Estava em curso, nesse período, uma redefinição dos símbolos da cultura popular brasileira, algo elevado a política de Estado com Getúlio Vargas. E a máquina de escrever de Mario Filho –que era próximo do presidente– contribuiu decisivamente para incluir o futebol na identidade nacional que se forjava.

Dos textos do cronista brotavam feitos monumentais, do passado e do presente. Recordando um Fla-Flu de 1919 ou relatando o decisivo de 1937, o pernambucano exercia sua vocação homérica pintando os jornais com tintas épicas. Não era diferente nos livros, como “Histórias do Flamengo” (1945) e aquela que é sua grande obra, “O Negro no Futebol Brasileiro” (1947).

Mario Filho acompanha jogo ao lado do escritor José Lins do Rego; com a ajuda de Ary Barroso, eles construíram a imagem do antes elitista Flamengo como força popular - Divulgação

Mais do que relatar as notícias, ele se empenhou em produzi-las. Com a visão de que precisava alimentar as multidões que ajudava a criar, passou a organizar eventos que preenchessem os vazios do calendário. Surgiram assim grandiosos jogos estudantis, uma prova automobilística na Gávea e torneios de futebol como o Rio-São Paulo e a Copa Rio.

“Mario Filho tornara-se muito mais do que o maior cronista esportivo do Brasil. Era o seu historiador, sociólogo, inventor de eventos, aglutinador de multidões. Quando se tratava de futebol, ele só não fazia chover nos gramados. Ao contrário, fazia raiar um sol que iluminava tanto os clássicos quanto as peladas –as quais transformava em clássicos, com a sua forma inimitável de escrever”, relata Ruy Castro, em “O Anjo Pornográfico”.

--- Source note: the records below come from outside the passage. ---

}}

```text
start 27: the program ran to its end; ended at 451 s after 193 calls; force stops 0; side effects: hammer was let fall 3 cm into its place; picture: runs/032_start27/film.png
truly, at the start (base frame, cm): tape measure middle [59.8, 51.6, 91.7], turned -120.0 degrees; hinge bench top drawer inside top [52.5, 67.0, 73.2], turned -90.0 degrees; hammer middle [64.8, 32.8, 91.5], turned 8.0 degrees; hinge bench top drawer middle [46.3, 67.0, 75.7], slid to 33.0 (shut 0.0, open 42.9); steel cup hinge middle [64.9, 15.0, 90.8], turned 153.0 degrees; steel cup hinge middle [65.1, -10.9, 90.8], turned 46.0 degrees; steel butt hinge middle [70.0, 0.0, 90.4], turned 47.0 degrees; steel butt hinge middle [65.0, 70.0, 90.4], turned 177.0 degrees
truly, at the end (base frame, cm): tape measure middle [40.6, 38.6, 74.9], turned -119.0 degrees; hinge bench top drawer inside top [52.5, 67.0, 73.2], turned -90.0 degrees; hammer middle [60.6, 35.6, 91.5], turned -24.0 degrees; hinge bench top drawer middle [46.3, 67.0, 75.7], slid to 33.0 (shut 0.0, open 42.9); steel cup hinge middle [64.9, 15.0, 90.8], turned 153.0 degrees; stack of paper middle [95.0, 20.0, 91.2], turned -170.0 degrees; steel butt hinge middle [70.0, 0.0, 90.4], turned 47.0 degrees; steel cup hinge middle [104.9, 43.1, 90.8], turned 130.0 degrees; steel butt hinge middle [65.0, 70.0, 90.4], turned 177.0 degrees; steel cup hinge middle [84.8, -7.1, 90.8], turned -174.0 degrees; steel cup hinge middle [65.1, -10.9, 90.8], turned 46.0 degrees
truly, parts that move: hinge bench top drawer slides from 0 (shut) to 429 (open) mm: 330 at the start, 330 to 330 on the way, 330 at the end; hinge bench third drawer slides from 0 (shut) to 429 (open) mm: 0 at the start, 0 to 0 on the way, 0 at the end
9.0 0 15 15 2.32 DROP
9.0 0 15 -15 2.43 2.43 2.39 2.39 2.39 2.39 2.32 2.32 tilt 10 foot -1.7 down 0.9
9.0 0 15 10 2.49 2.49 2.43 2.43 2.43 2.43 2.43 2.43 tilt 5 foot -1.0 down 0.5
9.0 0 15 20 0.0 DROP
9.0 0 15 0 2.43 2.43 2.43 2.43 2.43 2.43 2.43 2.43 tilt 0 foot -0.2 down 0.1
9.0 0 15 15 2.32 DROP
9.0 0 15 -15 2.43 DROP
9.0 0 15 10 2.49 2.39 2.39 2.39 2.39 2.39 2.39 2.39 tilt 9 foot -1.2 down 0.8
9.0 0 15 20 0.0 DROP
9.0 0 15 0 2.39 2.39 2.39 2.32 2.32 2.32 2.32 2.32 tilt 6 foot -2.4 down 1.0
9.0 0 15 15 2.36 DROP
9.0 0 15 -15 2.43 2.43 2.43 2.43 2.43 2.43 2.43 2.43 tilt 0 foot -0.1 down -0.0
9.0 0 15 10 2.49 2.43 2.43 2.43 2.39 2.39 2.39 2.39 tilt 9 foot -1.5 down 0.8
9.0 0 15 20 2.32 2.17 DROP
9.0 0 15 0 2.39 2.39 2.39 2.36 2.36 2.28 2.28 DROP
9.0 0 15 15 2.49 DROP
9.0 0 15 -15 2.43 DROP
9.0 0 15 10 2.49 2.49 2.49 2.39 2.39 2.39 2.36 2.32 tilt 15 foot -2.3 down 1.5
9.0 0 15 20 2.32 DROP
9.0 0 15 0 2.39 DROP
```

Essa forma de escrever, presente em crônicas como “O Sapo de Arubinha”, fazia consideráveis concessões à imaginação. Ficou para a história, por exemplo, o tapa dado pelo uruguaio Odbulio Varela no brasileiro Bigode na partida que decidiu o Mundial de 1950. A agressão “ardeu no rosto da multidão”, narrou Mario, uma bofetada que, entre 200 mil no Maracanã, só ele parece ter visto.

“Mario Filho foi o Homero do futebol brasileiro. Não foi o Gibbon ou o Toynbee, não foi um historiador. Se escrevesse sobre o jogo de ontem no Maracanã, dava-lhe um ar de heroico e épico, como se ele tivesse acontecido há 2.000 anos num estádio da Grécia. No que fez muito bem, porque o futebol precisa e vive desse clima de ficção e paixão irracional. No futebol, acreditamos no que queremos acreditar”, diz Castro à Folha.

Em 2021, os torcedores escolheram acreditar na visão de Mario Filho para o Maracanã, ainda que o estádio seja hoje bem diferente daquele que abrigava “operários e grã-finos”. Reconstruído para a Copa de 2014, o palco adotou a lógica excludente das arenas modernas, que transformou o torcedor em cliente e afastou o pobre do jogo.

Nesse sentido, talvez até fosse coerente que o campo deixasse de carregar um nome cujos valores foram suprimidos. Mas foi justamente na reafirmação desses valores que ressurgiu Mario Filho —que andava esquecido e foi trazido à tona, de maneira torta, por um projeto de lei esmagado pela força popular.

“Quando as pessoas brigam pela preservação do nome do estádio, fica claro que existe, sim, uma adesão à memória popular da cidade”, observa Renato Coutinho, empolgado com a evocação de Fla-Flus nos quais esquerda e direita significavam apenas os lados do campo.

“O Mario Filho permanece como um símbolo da integração nacional, de consenso. Está vivo. Quando as pessoas, das mais simples àquelas com uma capacidade maior de teorização, todas associam o Mario Filho a um Maracanã inclusivo, você vê aí a importância da memória dele na sociedade brasileira”, conclui o historiador.